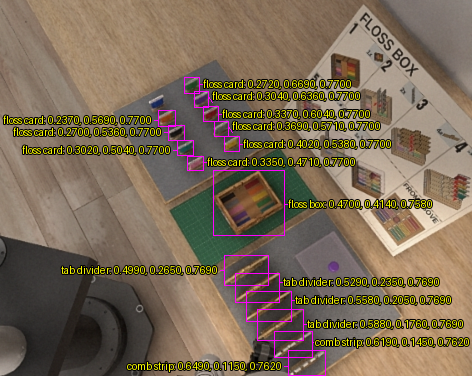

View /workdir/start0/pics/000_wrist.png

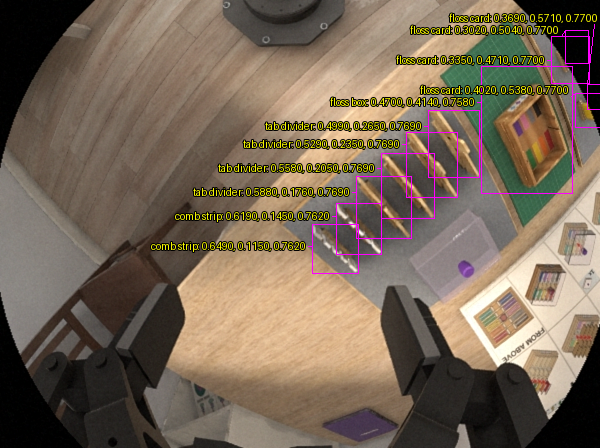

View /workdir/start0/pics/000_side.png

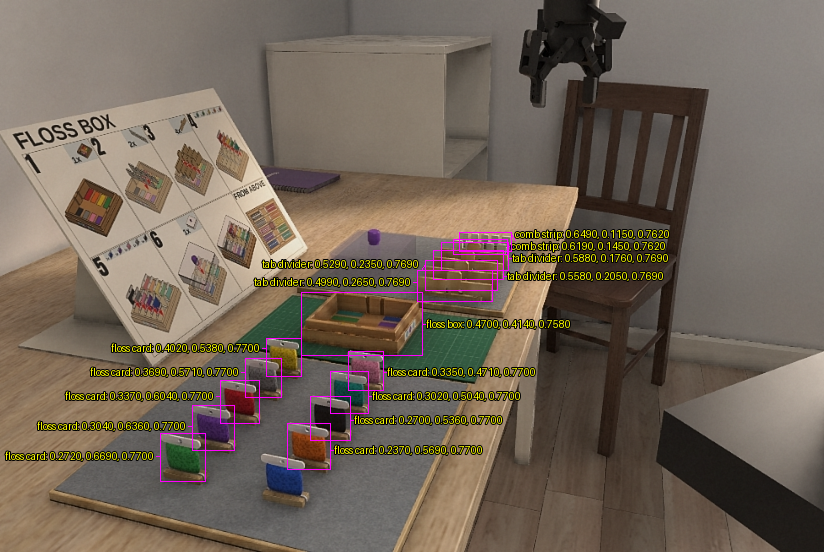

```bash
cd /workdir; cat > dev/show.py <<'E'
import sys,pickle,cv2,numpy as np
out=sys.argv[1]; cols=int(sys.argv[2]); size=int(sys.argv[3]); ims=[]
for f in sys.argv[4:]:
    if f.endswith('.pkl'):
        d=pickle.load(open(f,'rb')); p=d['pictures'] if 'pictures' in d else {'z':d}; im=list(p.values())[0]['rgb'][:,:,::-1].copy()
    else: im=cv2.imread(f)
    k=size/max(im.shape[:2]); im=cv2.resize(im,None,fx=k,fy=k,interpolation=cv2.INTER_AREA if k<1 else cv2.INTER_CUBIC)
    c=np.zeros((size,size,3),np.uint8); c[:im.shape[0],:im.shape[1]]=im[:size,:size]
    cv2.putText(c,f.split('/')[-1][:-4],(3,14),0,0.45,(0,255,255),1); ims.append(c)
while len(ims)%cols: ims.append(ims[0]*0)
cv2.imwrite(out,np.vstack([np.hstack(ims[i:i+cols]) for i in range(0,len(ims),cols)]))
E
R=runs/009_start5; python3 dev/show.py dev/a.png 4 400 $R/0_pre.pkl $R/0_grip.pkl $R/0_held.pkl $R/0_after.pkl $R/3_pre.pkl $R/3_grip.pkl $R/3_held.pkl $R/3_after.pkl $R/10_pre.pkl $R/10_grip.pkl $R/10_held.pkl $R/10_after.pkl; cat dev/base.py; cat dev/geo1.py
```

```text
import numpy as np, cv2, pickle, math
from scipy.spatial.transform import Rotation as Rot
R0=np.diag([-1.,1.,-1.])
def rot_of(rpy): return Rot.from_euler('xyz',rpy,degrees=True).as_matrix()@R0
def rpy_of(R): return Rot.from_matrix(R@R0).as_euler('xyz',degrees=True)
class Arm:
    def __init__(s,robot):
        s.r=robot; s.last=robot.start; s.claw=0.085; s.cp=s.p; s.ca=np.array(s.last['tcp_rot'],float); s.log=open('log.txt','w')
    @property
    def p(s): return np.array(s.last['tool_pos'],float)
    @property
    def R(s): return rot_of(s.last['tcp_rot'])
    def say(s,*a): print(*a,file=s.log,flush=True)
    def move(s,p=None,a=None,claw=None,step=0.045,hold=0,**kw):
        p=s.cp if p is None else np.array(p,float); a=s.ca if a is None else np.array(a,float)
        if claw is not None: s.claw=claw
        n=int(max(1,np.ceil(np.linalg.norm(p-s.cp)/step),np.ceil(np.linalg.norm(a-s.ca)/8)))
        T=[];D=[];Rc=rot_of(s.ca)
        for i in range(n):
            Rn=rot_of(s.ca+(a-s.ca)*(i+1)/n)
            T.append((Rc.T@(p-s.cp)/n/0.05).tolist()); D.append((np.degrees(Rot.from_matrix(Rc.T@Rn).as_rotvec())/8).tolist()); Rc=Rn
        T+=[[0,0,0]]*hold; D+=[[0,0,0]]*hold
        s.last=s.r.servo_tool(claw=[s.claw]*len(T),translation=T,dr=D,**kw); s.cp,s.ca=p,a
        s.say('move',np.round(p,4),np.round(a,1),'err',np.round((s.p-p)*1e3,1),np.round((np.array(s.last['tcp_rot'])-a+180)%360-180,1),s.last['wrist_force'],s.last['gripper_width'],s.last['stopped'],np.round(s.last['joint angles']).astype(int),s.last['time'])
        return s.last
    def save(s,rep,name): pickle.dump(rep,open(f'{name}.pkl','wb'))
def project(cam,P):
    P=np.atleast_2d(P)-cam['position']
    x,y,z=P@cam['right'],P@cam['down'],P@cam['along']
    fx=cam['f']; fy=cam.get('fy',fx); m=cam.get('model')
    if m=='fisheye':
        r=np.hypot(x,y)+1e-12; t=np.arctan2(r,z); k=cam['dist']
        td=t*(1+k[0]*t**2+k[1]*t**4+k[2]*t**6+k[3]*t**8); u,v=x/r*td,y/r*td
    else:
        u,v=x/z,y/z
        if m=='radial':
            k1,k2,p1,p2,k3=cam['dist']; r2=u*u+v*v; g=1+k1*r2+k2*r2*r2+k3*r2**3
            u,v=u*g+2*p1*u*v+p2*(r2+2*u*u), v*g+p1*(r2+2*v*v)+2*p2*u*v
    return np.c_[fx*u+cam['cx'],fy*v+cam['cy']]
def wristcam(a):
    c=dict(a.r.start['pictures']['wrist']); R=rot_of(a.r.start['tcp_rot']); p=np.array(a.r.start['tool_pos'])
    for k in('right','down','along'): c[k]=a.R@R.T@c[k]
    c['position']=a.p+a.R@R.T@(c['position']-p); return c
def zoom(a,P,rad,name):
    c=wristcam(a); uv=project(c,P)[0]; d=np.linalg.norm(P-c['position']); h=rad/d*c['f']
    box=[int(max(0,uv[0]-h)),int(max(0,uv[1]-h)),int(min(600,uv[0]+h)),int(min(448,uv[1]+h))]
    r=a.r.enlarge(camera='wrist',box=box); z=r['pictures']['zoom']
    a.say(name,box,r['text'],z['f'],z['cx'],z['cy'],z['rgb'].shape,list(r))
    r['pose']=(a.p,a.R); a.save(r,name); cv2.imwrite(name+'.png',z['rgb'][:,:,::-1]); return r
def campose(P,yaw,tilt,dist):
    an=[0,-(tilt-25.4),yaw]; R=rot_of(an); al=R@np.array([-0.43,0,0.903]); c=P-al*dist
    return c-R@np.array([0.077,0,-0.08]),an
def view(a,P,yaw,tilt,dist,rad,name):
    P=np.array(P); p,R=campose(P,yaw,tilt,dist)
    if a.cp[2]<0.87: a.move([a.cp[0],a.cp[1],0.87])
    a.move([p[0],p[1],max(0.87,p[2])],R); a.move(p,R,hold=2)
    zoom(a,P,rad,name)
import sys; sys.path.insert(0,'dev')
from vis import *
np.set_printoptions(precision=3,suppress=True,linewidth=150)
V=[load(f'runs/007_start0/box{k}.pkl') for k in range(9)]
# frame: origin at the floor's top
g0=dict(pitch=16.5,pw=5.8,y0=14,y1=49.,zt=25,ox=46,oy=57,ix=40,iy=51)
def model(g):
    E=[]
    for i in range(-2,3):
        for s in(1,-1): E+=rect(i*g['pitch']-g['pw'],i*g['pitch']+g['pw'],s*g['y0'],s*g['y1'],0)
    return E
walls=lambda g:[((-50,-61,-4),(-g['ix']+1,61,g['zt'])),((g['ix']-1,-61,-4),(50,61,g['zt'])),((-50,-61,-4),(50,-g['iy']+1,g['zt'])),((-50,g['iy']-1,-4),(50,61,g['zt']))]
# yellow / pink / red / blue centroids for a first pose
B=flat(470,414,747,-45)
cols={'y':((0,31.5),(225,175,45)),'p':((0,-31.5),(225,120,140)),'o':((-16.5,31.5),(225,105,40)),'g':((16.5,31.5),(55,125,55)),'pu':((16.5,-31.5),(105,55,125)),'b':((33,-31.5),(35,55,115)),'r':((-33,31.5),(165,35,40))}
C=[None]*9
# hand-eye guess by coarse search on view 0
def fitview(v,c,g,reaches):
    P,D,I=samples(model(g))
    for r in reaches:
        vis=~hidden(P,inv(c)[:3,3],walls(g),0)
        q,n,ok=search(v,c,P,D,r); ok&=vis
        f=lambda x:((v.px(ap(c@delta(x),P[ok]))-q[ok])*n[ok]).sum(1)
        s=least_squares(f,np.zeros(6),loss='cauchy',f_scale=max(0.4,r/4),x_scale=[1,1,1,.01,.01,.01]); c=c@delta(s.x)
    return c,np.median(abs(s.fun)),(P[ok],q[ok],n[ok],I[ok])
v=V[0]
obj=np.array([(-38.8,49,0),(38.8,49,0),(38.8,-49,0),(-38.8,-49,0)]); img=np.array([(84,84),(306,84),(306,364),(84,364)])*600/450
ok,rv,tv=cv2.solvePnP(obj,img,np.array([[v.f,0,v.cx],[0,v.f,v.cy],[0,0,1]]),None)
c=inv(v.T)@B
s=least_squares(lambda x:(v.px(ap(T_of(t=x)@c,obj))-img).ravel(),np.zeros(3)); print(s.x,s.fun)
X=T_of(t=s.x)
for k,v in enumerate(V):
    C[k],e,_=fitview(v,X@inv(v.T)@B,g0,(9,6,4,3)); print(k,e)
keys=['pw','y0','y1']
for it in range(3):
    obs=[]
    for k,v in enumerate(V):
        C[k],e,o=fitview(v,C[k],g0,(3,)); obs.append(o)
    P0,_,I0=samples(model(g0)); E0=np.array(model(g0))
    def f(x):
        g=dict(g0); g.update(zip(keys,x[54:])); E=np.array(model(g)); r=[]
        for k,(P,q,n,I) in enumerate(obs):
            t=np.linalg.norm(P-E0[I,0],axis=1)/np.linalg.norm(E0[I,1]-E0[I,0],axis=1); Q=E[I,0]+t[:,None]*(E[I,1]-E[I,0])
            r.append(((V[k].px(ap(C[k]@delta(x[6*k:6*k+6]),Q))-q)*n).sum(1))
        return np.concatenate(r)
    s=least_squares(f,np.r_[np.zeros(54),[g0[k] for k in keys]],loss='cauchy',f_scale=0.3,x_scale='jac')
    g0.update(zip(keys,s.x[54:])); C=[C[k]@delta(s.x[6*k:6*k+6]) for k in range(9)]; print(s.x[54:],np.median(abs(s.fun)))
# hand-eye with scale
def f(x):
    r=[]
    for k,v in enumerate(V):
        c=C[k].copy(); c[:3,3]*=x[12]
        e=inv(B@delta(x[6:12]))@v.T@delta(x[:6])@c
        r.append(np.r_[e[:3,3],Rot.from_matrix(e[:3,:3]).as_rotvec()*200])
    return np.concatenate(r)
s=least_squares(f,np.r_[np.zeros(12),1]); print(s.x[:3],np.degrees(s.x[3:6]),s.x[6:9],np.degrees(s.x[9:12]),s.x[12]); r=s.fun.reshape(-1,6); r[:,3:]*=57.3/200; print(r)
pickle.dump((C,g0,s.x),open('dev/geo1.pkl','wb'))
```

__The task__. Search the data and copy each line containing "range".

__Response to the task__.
cv2.imwrite(out,np.vstack([np.hstack(ims[i:i+cols]) for i in range(0,len(ims),cols)]))
        for i in range(n):
V=[load(f'runs/007_start0/box{k}.pkl') for k in range(9)]
    for i in range(-2,3):
for it in range(3):
    g0.update(zip(keys,s.x[54:])); C=[C[k]@delta(s.x[6*k:6*k+6]) for k in range(9)]; print(s.x[54:],np.median(abs(s.fun)))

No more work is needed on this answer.